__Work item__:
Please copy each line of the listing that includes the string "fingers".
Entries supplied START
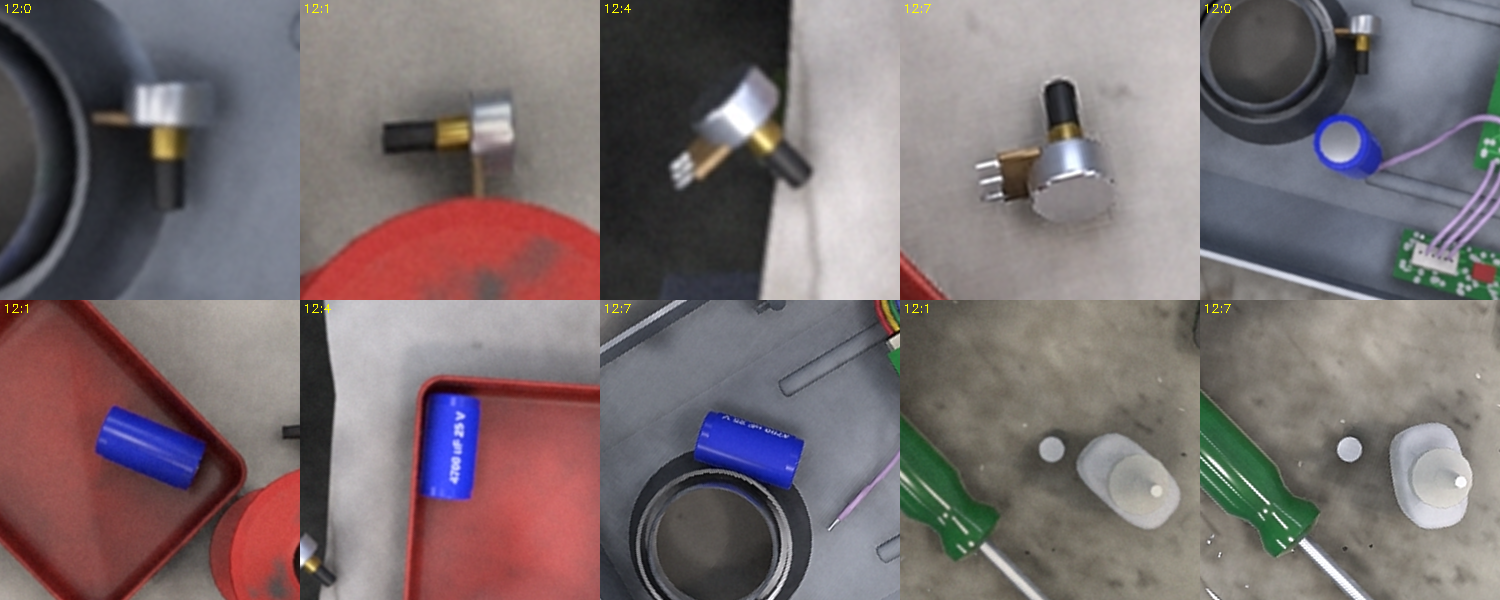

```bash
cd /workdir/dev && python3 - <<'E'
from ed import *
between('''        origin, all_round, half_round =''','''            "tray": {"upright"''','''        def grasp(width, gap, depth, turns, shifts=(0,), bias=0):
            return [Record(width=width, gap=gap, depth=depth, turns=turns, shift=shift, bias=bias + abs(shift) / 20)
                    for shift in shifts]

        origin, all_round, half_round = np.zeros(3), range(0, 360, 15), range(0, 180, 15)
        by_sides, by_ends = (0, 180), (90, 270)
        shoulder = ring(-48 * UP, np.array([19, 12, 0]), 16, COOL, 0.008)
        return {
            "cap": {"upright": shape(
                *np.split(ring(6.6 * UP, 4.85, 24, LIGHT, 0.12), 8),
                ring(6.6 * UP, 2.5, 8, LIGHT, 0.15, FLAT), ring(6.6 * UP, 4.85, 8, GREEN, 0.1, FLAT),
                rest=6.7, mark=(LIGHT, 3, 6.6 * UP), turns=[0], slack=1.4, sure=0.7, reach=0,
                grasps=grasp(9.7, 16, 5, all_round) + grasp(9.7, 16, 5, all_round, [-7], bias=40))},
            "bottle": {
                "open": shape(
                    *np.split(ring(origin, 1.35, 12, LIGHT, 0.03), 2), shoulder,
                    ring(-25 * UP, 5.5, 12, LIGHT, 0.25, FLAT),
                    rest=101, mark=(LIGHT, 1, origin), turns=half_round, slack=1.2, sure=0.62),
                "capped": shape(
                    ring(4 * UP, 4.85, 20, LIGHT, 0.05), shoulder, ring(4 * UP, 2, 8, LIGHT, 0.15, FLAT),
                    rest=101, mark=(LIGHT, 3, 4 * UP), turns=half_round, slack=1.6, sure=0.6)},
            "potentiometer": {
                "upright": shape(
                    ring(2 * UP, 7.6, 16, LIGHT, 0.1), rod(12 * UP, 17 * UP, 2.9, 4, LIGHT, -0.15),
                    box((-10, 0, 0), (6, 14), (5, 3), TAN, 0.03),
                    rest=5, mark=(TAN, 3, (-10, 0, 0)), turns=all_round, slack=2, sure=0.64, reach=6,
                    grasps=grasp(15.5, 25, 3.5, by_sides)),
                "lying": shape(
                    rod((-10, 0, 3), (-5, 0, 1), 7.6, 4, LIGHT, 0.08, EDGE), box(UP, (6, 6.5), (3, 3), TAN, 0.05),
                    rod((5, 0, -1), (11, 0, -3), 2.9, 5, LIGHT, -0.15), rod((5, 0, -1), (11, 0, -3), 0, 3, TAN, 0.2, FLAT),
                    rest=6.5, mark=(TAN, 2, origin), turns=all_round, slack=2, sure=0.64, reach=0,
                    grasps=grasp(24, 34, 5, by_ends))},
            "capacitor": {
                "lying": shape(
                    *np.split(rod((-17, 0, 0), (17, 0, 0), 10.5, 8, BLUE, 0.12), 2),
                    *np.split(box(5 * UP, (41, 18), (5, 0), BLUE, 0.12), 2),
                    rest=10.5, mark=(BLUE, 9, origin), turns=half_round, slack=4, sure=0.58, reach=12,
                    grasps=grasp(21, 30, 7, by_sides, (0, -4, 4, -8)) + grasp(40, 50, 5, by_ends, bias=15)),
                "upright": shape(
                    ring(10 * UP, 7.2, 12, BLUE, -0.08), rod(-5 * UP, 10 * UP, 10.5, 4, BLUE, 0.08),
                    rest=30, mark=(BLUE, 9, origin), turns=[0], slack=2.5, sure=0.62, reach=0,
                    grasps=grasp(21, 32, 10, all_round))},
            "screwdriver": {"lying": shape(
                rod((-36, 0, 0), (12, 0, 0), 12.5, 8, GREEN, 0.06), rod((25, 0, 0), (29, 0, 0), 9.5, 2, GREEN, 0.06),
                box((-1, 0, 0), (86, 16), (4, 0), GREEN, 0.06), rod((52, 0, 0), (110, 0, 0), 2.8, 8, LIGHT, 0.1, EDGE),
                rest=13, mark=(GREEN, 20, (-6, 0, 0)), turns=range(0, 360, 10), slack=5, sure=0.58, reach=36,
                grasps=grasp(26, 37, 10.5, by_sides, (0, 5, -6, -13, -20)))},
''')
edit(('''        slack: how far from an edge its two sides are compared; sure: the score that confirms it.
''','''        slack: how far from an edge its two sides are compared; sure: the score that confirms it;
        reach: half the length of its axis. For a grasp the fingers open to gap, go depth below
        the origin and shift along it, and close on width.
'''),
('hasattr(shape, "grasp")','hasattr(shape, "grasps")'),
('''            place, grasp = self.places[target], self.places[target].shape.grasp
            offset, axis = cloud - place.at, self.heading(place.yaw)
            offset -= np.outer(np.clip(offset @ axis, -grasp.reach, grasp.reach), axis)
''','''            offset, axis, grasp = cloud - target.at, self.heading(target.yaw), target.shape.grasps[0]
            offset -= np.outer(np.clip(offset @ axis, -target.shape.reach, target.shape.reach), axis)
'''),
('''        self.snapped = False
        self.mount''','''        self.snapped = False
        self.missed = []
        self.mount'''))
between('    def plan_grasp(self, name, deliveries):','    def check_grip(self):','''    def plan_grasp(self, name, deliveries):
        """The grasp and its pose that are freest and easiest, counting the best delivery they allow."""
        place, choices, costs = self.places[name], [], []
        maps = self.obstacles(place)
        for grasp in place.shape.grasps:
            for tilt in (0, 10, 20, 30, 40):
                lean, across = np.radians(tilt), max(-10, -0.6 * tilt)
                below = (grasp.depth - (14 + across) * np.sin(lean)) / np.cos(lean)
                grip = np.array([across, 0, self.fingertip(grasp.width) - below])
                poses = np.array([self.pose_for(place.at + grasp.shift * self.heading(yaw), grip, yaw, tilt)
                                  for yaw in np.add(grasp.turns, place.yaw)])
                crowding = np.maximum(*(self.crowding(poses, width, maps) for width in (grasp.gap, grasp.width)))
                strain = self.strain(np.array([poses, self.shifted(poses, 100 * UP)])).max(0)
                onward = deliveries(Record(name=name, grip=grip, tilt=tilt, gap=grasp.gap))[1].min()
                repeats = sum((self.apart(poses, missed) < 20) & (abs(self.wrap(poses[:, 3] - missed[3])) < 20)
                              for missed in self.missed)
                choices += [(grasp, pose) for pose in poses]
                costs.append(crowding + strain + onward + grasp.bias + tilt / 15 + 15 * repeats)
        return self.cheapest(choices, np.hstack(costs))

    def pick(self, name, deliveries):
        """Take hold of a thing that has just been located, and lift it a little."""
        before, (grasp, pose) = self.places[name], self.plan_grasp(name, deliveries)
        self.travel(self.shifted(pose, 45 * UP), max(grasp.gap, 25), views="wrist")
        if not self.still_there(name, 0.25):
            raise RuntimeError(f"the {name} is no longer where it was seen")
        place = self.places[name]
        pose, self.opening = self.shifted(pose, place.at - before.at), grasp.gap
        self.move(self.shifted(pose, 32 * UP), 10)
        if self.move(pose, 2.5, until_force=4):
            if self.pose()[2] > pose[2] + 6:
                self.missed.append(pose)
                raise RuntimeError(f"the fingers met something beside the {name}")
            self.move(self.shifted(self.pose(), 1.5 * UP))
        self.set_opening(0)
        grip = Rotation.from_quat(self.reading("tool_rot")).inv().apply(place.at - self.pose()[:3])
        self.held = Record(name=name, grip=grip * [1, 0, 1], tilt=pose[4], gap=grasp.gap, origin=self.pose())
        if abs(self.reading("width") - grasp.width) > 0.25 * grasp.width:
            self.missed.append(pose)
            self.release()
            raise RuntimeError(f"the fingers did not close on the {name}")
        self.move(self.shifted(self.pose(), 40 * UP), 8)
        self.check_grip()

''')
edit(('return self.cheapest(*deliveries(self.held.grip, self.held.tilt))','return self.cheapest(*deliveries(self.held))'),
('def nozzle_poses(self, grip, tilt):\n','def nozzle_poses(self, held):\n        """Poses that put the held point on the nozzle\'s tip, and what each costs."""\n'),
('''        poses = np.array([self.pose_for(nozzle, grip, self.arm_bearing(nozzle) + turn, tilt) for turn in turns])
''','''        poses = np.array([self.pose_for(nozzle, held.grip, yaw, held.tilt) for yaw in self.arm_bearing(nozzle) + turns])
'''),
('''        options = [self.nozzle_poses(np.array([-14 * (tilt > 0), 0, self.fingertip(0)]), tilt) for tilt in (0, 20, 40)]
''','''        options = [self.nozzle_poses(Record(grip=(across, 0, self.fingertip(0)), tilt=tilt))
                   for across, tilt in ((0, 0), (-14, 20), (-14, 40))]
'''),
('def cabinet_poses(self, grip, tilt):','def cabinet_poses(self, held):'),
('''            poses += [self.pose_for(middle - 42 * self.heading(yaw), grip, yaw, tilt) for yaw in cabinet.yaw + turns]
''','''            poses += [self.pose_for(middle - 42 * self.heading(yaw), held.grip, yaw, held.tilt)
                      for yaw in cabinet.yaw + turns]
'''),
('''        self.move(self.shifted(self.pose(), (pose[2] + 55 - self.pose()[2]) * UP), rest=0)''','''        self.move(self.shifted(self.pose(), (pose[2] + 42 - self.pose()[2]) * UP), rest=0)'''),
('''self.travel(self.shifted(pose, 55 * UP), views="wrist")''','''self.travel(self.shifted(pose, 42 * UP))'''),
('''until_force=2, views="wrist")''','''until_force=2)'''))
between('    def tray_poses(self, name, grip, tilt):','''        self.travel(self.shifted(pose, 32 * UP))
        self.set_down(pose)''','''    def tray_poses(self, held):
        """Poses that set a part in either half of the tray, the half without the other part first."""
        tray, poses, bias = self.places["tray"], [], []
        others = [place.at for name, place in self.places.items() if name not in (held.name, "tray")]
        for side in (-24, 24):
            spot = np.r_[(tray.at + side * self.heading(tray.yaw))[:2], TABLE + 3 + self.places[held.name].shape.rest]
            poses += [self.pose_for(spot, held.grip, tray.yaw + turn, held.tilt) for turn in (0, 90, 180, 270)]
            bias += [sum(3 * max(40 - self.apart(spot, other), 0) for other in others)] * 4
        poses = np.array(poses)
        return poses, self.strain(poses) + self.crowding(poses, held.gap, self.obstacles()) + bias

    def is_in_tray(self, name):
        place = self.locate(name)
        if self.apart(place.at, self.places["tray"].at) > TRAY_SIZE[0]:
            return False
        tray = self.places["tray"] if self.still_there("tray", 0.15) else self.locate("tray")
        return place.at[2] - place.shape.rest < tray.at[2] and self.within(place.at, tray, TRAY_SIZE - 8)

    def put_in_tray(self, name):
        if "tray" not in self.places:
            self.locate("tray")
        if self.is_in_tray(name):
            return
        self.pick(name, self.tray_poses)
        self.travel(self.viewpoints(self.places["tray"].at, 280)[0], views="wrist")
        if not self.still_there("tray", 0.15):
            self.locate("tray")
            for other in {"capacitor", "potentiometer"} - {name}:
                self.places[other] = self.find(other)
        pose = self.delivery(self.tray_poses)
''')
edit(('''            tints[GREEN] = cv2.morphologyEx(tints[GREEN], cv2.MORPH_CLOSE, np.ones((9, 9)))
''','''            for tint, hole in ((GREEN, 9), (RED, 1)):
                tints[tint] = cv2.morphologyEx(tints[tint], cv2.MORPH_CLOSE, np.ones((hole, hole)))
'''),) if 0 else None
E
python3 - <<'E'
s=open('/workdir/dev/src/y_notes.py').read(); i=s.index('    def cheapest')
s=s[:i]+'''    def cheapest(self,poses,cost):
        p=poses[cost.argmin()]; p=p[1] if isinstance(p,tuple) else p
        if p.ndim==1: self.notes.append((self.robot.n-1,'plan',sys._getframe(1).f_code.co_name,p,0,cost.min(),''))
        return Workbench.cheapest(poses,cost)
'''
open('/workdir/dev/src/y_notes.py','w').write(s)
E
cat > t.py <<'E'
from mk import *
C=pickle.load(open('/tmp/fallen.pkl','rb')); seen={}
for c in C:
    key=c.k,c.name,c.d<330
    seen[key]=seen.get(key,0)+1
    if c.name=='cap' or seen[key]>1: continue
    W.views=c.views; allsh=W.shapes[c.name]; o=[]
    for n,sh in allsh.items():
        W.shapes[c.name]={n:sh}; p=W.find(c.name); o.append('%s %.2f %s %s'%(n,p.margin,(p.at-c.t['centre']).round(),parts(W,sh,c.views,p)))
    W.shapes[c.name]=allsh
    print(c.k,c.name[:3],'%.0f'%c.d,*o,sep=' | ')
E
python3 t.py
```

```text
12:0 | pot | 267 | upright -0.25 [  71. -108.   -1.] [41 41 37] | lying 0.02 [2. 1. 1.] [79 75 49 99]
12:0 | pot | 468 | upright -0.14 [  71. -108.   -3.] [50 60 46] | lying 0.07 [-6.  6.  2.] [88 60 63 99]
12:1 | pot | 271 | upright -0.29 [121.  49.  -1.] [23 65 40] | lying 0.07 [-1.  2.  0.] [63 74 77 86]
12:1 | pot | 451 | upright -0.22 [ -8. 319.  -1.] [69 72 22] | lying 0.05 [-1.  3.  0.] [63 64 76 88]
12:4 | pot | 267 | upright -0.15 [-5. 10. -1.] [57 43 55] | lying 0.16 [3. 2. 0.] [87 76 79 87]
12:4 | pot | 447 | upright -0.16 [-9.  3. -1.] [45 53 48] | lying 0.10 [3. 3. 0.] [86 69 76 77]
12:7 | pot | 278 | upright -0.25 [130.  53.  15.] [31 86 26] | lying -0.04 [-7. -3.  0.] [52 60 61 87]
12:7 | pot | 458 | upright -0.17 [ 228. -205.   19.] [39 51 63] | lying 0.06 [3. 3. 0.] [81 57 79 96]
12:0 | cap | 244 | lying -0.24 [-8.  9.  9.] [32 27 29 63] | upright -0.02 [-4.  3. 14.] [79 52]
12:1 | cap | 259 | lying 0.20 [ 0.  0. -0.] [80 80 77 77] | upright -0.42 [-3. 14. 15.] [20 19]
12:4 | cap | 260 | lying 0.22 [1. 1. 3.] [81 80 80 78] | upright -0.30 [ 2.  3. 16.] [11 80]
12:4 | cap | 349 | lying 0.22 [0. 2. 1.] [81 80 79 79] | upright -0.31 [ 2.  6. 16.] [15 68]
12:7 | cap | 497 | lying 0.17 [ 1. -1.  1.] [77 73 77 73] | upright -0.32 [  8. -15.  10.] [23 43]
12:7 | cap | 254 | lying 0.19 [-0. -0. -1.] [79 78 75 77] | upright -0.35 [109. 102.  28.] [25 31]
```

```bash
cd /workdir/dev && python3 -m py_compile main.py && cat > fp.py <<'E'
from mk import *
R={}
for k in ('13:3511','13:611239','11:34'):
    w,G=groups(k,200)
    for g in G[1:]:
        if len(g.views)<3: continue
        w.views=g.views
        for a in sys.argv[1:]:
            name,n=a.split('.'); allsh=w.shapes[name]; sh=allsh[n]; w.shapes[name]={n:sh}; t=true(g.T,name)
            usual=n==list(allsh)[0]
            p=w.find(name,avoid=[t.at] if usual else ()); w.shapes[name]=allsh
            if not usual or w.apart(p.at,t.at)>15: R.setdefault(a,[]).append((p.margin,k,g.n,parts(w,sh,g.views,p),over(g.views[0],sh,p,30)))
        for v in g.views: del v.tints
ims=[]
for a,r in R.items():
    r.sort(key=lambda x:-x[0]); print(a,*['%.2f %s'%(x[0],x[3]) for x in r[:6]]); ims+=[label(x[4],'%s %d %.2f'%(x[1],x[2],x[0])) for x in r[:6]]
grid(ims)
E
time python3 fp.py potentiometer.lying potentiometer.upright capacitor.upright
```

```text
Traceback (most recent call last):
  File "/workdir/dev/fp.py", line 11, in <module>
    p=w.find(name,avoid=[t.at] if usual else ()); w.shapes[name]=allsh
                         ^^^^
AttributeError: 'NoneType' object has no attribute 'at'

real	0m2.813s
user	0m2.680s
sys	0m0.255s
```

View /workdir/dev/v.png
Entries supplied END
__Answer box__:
        reach: half the length of its axis. For a grasp the fingers open to gap, go depth below
                raise RuntimeError(f"the fingers met something beside the {name}")
            raise RuntimeError(f"the fingers did not close on the {name}")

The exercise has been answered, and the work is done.